High Blood Sugar and Diabetes
Uncontrolled diabetes creates a double problem. High blood sugar triggers the production of molecules that suppress your body’s immune defenses, making it harder to fight off the staph bacteria that cause styes. At the same time, the metabolic changes associated with poorly managed blood sugar can affect the composition of oils your glands produce. The result is that people with uncontrolled diabetes are more prone to infections generally, and styes specifically. If you’re diabetic and notice recurring styes, it may be a signal that your blood sugar management needs attention.
Stress and Sleep Deprivation
When you’re sleep-deprived or under prolonged stress, your immune system becomes less efficient at keeping normal skin bacteria in check. Staph bacteria are already present on most people’s eyelids without causing problems. The difference between carrying those bacteria harmlessly and developing an active infection often comes down to immune function. Periods of high stress, illness, or poor sleep can tip that balance.
How to Reduce Your Risk
The single most effective prevention strategy is keeping your eyelids clean.
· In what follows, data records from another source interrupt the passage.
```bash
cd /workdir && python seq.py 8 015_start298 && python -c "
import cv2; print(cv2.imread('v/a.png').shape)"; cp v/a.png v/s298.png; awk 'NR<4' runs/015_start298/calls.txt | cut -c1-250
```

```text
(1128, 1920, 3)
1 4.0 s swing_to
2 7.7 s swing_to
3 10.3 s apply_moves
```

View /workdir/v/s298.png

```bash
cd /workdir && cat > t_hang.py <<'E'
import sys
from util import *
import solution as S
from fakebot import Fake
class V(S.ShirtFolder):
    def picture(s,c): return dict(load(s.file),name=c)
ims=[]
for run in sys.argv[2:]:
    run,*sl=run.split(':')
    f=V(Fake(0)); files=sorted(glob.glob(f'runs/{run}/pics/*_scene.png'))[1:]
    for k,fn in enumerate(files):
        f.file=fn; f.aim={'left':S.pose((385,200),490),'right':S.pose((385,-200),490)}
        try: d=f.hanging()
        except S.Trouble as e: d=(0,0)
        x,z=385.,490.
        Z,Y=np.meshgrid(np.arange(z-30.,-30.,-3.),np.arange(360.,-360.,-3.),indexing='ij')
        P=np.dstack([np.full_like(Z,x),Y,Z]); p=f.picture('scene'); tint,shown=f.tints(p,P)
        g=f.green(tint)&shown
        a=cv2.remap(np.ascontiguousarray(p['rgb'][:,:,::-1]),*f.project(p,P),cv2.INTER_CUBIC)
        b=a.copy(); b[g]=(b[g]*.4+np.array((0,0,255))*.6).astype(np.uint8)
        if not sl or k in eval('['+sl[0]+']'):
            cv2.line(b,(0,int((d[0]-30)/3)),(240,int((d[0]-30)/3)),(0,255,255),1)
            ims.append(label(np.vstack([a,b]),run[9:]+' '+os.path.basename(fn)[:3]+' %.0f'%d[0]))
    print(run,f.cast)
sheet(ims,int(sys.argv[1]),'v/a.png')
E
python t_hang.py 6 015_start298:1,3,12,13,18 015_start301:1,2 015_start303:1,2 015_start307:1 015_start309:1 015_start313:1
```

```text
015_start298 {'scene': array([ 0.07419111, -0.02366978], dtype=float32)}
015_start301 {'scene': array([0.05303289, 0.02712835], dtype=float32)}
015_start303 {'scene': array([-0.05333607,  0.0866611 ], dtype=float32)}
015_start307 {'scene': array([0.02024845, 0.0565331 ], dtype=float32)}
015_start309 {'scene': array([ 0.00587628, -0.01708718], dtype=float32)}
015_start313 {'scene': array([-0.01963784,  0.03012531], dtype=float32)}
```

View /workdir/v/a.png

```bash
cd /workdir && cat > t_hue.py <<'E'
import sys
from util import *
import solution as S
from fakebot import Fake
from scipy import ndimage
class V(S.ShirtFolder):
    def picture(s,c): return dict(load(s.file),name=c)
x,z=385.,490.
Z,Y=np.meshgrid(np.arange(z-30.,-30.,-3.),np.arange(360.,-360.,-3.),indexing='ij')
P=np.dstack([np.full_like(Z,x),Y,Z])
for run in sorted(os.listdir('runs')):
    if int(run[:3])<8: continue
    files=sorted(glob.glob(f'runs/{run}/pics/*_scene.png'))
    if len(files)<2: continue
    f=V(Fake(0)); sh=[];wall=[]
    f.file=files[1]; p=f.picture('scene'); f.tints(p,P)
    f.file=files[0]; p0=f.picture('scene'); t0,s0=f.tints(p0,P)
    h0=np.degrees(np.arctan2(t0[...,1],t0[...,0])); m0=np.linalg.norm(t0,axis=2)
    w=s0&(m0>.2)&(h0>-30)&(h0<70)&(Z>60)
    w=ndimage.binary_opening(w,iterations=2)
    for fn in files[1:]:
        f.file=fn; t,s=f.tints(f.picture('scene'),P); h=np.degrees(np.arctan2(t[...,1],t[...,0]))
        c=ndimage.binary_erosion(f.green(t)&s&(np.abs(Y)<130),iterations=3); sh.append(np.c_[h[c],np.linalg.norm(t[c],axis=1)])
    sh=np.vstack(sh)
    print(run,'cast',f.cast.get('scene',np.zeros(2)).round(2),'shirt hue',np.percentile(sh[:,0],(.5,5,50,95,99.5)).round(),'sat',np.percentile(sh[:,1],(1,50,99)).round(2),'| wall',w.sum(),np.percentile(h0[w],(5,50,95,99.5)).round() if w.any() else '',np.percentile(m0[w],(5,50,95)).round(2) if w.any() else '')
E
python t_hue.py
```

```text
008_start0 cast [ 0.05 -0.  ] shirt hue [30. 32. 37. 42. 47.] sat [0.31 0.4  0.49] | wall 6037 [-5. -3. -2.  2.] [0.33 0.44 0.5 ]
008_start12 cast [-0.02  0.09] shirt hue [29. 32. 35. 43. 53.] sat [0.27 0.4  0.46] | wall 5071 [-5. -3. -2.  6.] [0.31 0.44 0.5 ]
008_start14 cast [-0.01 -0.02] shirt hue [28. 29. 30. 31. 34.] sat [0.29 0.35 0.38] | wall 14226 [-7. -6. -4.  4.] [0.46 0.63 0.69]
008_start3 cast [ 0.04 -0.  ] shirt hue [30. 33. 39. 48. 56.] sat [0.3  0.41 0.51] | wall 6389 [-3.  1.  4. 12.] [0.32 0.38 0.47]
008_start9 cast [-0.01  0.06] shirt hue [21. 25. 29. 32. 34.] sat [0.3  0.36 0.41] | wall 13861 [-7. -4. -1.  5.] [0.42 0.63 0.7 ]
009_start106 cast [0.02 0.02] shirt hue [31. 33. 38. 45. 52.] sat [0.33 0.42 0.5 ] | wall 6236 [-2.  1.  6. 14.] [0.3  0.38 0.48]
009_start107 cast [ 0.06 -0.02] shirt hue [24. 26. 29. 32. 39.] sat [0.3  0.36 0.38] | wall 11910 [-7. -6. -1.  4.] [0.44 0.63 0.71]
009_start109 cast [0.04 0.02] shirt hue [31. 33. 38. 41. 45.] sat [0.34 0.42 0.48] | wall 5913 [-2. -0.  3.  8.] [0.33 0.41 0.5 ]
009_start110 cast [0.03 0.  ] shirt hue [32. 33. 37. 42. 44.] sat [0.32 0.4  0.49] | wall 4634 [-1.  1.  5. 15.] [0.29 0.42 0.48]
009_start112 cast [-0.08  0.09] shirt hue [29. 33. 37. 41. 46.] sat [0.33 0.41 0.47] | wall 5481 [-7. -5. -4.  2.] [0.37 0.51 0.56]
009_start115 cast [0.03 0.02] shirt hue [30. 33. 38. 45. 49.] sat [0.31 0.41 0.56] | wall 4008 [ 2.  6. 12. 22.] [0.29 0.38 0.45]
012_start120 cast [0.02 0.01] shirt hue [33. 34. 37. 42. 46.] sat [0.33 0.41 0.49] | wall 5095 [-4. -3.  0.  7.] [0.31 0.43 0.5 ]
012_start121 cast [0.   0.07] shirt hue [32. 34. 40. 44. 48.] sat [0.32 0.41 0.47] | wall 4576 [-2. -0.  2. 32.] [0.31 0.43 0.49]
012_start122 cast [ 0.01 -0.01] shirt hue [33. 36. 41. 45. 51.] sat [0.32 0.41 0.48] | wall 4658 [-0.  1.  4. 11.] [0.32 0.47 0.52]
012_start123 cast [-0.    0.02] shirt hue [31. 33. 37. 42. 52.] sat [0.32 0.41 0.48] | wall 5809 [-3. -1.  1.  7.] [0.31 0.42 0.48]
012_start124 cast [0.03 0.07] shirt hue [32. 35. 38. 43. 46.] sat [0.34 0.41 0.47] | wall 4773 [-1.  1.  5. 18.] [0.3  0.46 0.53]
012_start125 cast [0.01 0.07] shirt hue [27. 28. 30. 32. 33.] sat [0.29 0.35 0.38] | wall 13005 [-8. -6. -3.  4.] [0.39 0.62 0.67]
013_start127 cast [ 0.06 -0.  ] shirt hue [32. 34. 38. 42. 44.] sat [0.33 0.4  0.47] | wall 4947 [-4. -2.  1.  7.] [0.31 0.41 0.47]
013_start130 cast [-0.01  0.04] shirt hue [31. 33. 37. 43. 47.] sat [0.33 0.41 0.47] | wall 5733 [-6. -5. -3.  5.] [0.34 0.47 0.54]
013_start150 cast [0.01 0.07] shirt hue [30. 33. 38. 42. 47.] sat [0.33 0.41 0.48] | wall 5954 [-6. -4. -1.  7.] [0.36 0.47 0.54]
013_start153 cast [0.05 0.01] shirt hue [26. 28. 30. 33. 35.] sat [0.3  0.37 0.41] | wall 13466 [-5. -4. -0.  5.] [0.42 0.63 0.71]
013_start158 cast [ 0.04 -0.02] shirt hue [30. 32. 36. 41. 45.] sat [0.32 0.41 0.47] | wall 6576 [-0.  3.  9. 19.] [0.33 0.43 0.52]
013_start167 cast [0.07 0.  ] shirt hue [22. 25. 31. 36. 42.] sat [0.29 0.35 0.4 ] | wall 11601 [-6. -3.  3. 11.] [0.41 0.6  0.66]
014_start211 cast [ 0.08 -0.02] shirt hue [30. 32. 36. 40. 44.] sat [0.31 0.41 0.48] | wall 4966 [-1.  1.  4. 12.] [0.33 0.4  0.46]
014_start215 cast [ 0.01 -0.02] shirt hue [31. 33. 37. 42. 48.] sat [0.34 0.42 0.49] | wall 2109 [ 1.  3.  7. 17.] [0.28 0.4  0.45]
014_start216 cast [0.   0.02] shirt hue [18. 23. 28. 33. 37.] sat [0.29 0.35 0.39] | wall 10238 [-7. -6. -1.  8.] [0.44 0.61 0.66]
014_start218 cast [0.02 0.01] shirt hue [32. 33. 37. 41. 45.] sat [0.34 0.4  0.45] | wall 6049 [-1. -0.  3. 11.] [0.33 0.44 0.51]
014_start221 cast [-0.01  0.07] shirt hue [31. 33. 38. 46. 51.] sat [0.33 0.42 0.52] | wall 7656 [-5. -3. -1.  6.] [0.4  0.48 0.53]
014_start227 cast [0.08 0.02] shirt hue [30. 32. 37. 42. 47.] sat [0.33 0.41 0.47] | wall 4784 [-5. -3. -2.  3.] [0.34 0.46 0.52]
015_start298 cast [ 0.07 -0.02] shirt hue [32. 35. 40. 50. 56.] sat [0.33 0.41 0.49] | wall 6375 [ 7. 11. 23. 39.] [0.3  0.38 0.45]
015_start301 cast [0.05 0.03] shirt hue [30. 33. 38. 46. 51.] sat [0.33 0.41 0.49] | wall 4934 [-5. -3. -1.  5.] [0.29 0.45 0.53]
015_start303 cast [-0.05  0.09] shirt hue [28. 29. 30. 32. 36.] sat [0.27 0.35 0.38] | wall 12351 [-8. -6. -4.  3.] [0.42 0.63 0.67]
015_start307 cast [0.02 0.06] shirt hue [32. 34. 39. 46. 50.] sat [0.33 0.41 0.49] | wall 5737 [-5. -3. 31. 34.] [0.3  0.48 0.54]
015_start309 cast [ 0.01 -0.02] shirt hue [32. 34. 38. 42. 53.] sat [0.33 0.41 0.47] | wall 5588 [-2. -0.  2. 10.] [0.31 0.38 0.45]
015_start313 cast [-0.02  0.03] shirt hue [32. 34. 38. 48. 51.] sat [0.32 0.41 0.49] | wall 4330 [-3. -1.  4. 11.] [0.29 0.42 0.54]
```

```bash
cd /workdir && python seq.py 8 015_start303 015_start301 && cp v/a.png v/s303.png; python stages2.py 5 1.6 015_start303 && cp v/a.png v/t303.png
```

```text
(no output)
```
If you’re prone to styes, using a warm compress or heated eye mask for about 10 minutes at a time helps keep the oil glands flowing freely. Doing this regularly, not just when a stye appears, reduces the chance of blockages forming in the first place. Always wash your hands thoroughly before touching your eyes for any reason, whether you’re putting in contacts, applying makeup, or just rubbing an itch.
Replace eye cosmetics every three to four months. Remove all eye makeup before bed every night. Keep brushes and applicators clean, and never share eye products. If you’ve had a stye recently, consider discarding any makeup you used in the days before it appeared, since the product itself may be harboring the bacteria that caused it.
For people with blepharitis or rosacea, daily lid hygiene with a gentle cleanser designed for the eyelid margin can make a significant difference in how often styes recur. Warm compresses soften the thickened oils that tend to block glands in these conditions, and consistent use over weeks and months is more effective than occasional treatment.